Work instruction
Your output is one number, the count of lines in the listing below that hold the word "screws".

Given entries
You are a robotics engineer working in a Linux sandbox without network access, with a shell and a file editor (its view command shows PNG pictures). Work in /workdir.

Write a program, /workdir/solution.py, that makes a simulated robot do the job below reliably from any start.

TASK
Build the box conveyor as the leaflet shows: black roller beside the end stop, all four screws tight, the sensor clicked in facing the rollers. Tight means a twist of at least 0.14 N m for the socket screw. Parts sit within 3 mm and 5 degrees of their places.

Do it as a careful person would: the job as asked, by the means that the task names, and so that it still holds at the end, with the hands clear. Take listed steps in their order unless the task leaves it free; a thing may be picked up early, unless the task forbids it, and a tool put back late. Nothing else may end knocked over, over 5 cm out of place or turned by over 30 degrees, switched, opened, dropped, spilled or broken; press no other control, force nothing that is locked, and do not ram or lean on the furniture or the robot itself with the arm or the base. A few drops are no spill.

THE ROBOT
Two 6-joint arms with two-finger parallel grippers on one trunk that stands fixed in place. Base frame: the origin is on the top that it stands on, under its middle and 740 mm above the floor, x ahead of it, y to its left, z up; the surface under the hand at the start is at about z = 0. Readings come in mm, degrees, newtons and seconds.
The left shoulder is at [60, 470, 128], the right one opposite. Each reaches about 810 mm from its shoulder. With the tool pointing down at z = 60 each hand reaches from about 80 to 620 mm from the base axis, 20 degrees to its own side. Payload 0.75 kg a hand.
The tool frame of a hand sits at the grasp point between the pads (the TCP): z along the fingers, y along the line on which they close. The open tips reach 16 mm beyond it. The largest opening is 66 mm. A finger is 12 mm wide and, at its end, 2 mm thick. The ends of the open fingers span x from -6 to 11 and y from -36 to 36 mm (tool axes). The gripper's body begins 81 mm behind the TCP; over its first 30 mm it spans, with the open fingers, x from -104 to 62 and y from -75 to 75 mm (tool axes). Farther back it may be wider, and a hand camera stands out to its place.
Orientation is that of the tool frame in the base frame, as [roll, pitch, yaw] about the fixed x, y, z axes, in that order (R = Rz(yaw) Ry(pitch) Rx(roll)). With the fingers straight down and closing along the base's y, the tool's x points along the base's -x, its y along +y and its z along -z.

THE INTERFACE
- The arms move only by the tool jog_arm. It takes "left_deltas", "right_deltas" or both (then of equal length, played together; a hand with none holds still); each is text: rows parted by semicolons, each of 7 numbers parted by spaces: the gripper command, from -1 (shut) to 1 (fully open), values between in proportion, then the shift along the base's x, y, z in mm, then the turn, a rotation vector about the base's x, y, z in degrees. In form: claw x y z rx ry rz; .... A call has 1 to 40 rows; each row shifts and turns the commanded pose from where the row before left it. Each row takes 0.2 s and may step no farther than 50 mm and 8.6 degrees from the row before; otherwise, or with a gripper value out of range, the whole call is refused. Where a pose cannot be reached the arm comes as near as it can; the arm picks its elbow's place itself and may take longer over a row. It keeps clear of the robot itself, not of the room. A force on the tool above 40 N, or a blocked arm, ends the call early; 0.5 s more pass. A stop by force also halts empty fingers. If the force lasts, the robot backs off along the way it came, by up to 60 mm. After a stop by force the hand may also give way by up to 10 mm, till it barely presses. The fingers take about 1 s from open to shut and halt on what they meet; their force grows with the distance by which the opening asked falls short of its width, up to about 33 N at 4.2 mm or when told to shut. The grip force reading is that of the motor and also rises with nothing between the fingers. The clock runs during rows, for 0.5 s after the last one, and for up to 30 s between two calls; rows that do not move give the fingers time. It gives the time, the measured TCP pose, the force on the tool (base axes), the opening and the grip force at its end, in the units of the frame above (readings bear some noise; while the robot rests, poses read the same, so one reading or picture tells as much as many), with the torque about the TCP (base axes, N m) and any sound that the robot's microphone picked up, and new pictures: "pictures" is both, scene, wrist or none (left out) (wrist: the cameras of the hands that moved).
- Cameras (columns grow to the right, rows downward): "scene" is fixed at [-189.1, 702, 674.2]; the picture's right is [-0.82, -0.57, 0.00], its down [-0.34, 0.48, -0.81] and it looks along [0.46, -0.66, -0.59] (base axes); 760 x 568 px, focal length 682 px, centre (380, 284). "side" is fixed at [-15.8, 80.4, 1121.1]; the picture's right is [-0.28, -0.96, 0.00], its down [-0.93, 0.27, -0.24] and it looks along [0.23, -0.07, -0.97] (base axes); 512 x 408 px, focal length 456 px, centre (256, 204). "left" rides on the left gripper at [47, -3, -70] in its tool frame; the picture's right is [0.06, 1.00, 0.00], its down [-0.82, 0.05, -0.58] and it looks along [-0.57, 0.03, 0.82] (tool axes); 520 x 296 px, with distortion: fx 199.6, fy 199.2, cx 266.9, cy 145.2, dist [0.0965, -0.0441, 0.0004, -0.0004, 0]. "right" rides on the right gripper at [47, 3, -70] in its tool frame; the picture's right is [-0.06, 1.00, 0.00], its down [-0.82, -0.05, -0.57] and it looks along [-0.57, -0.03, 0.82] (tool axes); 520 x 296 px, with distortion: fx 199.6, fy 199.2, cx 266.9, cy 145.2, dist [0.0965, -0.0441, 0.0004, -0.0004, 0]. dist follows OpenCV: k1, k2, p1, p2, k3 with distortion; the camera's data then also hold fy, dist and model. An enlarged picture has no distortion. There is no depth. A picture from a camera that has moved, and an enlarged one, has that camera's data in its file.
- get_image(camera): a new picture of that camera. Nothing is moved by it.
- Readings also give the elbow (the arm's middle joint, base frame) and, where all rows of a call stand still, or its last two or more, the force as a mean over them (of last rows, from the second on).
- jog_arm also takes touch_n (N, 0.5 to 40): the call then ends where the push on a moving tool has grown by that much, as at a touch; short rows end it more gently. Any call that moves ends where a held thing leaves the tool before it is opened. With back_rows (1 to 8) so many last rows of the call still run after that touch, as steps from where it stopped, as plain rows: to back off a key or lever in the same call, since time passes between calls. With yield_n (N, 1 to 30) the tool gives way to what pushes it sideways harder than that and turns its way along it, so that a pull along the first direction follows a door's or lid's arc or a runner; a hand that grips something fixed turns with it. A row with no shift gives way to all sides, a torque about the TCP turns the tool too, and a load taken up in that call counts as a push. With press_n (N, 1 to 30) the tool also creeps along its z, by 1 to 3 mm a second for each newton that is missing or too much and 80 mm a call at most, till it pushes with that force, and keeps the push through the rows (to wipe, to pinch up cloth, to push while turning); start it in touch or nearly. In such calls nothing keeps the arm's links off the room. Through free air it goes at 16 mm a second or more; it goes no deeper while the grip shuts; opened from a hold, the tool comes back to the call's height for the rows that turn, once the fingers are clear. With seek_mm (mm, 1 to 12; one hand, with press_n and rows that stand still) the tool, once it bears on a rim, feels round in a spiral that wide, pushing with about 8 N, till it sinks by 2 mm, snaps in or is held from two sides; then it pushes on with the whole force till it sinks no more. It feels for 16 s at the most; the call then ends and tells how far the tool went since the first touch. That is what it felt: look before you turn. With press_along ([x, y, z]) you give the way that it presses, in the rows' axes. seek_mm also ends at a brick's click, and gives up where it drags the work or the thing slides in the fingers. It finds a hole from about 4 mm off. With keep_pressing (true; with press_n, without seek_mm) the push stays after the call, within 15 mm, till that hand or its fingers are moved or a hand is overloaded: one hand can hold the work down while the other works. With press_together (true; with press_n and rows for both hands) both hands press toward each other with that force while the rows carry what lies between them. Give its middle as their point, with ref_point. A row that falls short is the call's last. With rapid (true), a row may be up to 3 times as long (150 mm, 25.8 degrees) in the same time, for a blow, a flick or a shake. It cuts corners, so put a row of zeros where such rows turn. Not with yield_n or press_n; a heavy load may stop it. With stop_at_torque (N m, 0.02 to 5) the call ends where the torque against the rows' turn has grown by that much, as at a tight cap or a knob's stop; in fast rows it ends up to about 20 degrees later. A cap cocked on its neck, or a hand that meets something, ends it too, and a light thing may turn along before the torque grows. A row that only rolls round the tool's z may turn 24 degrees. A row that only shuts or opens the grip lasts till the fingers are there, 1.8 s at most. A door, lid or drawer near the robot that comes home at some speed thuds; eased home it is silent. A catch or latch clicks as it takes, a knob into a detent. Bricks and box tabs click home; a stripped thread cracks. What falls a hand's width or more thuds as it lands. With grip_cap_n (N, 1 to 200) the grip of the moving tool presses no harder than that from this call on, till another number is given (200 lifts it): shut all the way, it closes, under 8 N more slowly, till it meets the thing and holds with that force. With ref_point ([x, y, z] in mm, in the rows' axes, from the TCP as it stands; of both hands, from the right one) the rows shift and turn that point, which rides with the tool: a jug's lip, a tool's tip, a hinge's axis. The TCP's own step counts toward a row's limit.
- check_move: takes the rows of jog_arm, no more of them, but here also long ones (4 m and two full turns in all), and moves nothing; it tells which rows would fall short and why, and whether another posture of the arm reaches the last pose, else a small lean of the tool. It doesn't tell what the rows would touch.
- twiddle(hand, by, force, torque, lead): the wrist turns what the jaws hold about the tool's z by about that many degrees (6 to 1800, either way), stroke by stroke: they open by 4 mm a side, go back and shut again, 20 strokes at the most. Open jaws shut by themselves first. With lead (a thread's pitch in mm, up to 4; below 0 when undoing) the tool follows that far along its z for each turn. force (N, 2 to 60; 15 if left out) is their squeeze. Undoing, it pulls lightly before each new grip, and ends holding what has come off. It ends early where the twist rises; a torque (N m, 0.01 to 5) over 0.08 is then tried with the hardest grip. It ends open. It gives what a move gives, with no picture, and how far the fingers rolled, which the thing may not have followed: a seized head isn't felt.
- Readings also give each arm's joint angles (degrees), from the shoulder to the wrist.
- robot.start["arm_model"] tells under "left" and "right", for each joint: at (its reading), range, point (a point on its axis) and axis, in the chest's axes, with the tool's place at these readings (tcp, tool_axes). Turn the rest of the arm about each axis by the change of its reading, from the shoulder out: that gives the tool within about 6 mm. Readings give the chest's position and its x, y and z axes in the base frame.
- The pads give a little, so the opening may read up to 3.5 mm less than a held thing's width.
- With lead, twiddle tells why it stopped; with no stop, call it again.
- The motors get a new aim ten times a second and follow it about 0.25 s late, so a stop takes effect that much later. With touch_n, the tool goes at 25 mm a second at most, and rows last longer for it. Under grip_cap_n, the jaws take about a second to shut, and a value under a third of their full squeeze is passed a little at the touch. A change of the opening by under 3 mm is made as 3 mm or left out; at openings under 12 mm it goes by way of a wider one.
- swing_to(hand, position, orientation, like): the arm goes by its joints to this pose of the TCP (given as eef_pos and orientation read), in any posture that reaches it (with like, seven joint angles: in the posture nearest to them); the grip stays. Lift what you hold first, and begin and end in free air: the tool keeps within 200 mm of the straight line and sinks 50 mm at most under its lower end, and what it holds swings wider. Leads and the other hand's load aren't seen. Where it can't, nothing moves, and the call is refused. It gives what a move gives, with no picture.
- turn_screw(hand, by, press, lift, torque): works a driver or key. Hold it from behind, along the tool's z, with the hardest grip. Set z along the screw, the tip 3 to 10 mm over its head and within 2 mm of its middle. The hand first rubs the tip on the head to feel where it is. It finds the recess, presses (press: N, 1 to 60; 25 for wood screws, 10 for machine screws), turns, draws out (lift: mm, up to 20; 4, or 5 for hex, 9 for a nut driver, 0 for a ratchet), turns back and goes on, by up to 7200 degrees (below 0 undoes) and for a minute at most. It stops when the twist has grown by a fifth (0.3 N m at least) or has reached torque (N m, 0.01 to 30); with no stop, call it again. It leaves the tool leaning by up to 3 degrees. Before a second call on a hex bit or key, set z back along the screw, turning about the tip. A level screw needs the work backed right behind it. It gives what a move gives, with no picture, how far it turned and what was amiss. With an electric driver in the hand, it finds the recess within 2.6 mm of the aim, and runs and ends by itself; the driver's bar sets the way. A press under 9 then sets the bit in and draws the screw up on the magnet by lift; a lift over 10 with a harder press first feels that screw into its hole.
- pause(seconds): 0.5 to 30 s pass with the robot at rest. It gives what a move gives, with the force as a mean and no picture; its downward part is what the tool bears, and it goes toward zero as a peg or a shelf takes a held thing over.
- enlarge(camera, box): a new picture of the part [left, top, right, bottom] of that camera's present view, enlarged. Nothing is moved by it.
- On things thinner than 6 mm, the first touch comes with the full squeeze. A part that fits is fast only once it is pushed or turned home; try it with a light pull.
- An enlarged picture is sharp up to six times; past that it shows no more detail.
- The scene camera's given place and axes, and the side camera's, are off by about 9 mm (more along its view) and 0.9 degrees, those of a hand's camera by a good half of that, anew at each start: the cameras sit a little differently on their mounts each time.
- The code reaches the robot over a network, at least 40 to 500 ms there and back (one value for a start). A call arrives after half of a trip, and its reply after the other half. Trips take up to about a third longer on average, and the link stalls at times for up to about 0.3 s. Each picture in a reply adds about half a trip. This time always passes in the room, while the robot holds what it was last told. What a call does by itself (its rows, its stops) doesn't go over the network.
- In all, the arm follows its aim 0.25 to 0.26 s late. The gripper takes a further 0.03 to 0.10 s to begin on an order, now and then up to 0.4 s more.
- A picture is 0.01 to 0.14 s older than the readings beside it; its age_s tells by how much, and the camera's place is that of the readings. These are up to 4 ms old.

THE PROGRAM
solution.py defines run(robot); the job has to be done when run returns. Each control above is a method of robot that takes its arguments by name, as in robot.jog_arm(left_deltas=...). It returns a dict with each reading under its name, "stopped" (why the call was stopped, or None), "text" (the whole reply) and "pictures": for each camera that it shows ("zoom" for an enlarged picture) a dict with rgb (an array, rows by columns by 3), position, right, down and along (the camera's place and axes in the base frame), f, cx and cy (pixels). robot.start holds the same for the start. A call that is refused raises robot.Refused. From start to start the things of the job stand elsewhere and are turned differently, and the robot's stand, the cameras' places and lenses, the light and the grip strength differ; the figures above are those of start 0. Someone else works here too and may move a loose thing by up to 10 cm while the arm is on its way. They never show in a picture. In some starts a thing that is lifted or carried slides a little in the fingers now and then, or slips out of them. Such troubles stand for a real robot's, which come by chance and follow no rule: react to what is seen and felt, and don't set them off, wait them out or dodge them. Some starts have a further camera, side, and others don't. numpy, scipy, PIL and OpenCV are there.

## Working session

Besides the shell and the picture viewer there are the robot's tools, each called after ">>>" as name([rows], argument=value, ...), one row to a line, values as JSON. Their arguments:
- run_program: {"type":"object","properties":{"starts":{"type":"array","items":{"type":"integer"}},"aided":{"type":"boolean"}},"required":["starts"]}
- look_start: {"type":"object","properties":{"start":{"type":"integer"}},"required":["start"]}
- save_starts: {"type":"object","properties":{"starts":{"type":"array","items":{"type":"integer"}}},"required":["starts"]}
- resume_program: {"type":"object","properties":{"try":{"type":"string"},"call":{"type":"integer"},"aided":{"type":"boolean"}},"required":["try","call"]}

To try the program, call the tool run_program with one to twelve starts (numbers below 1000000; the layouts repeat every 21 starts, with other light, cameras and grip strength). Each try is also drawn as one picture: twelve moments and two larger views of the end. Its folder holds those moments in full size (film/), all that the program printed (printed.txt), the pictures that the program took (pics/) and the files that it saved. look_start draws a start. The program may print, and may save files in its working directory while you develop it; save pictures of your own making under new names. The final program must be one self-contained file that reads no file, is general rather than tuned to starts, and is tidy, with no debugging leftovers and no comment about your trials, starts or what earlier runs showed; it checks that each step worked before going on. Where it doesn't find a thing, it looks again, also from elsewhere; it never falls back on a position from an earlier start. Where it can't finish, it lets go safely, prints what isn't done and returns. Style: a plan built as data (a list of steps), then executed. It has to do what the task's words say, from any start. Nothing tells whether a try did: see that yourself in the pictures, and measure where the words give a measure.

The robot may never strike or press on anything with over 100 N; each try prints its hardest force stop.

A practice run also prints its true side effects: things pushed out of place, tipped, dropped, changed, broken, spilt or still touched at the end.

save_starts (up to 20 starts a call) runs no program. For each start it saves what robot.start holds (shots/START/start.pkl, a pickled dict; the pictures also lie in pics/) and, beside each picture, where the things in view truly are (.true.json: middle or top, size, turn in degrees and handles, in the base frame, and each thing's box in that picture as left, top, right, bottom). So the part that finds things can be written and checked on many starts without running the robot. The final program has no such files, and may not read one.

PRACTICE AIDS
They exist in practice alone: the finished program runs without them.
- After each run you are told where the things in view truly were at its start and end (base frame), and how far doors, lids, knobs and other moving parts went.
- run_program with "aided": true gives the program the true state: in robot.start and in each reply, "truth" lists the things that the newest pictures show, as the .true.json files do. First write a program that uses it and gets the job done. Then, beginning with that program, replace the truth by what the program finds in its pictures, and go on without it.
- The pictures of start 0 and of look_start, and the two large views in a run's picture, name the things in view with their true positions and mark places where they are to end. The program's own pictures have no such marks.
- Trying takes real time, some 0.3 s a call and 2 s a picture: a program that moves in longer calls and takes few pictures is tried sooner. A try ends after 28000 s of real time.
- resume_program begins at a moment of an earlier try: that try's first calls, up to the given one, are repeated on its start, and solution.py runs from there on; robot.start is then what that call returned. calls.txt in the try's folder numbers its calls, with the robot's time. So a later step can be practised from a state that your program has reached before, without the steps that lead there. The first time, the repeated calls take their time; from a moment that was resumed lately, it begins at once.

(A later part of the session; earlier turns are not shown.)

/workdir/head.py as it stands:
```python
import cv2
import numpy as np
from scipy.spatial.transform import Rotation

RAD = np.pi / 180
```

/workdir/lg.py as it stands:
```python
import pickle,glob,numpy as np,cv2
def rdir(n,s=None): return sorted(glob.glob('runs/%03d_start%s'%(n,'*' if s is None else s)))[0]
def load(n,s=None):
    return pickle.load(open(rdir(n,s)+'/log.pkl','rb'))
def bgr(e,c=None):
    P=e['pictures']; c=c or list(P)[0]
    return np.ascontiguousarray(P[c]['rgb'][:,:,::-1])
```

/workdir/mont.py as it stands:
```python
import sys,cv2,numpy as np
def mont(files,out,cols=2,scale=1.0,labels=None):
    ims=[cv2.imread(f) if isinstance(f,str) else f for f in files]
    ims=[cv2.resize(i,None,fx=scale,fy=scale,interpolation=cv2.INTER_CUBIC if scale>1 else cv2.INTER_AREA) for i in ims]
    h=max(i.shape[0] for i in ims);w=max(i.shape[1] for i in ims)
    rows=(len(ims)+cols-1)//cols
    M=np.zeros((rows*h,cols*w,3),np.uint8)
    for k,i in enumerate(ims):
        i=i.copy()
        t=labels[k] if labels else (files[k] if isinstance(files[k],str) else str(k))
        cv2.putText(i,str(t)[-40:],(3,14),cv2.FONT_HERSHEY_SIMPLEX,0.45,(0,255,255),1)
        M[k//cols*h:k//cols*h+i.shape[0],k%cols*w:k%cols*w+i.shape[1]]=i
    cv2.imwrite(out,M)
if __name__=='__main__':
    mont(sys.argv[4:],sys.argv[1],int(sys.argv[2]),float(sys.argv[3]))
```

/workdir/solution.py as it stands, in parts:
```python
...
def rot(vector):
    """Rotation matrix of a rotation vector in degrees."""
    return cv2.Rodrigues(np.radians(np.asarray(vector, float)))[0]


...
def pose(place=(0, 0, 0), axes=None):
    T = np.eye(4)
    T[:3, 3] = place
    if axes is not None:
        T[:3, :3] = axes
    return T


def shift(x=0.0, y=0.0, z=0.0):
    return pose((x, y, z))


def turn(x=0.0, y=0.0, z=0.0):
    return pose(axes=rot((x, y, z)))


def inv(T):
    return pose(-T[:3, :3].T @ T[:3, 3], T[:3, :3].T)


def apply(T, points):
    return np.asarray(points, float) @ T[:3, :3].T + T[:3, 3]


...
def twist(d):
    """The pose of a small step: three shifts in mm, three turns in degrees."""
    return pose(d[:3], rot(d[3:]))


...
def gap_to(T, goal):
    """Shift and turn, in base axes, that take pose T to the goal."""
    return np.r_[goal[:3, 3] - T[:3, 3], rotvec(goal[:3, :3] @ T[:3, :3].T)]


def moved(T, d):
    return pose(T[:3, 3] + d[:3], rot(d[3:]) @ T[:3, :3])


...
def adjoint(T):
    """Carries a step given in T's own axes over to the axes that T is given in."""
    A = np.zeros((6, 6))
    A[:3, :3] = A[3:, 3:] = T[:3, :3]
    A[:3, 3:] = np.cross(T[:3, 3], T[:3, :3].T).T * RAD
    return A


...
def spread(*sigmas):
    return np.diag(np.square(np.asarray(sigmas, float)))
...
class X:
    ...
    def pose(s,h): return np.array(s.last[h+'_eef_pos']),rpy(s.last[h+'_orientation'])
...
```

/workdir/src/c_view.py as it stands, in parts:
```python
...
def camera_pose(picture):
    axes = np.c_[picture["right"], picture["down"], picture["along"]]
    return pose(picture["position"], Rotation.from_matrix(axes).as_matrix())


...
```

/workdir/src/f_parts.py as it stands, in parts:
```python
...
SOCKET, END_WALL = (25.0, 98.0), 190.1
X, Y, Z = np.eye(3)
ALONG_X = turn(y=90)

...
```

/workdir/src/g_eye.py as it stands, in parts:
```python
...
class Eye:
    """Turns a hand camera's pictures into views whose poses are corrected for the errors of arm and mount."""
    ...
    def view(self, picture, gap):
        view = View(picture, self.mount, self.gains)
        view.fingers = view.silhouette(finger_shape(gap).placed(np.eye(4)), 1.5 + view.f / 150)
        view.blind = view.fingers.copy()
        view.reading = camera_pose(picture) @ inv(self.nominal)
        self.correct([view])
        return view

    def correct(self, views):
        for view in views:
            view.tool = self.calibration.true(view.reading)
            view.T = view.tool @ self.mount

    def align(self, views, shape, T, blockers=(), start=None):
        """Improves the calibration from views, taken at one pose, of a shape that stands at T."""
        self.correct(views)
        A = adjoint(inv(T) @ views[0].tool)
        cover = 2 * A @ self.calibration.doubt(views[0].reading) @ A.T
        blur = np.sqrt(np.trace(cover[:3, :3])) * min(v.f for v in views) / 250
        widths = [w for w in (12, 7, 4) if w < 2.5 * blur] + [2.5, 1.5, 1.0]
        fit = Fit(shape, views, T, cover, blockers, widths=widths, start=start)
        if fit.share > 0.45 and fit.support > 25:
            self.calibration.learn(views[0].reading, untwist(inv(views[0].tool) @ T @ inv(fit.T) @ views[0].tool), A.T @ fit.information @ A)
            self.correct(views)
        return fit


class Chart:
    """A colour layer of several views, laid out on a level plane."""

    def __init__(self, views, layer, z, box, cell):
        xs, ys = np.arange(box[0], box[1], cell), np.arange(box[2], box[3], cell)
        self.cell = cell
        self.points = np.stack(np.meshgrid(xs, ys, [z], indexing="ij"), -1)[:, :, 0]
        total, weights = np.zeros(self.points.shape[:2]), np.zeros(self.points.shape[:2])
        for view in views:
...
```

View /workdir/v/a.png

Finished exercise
2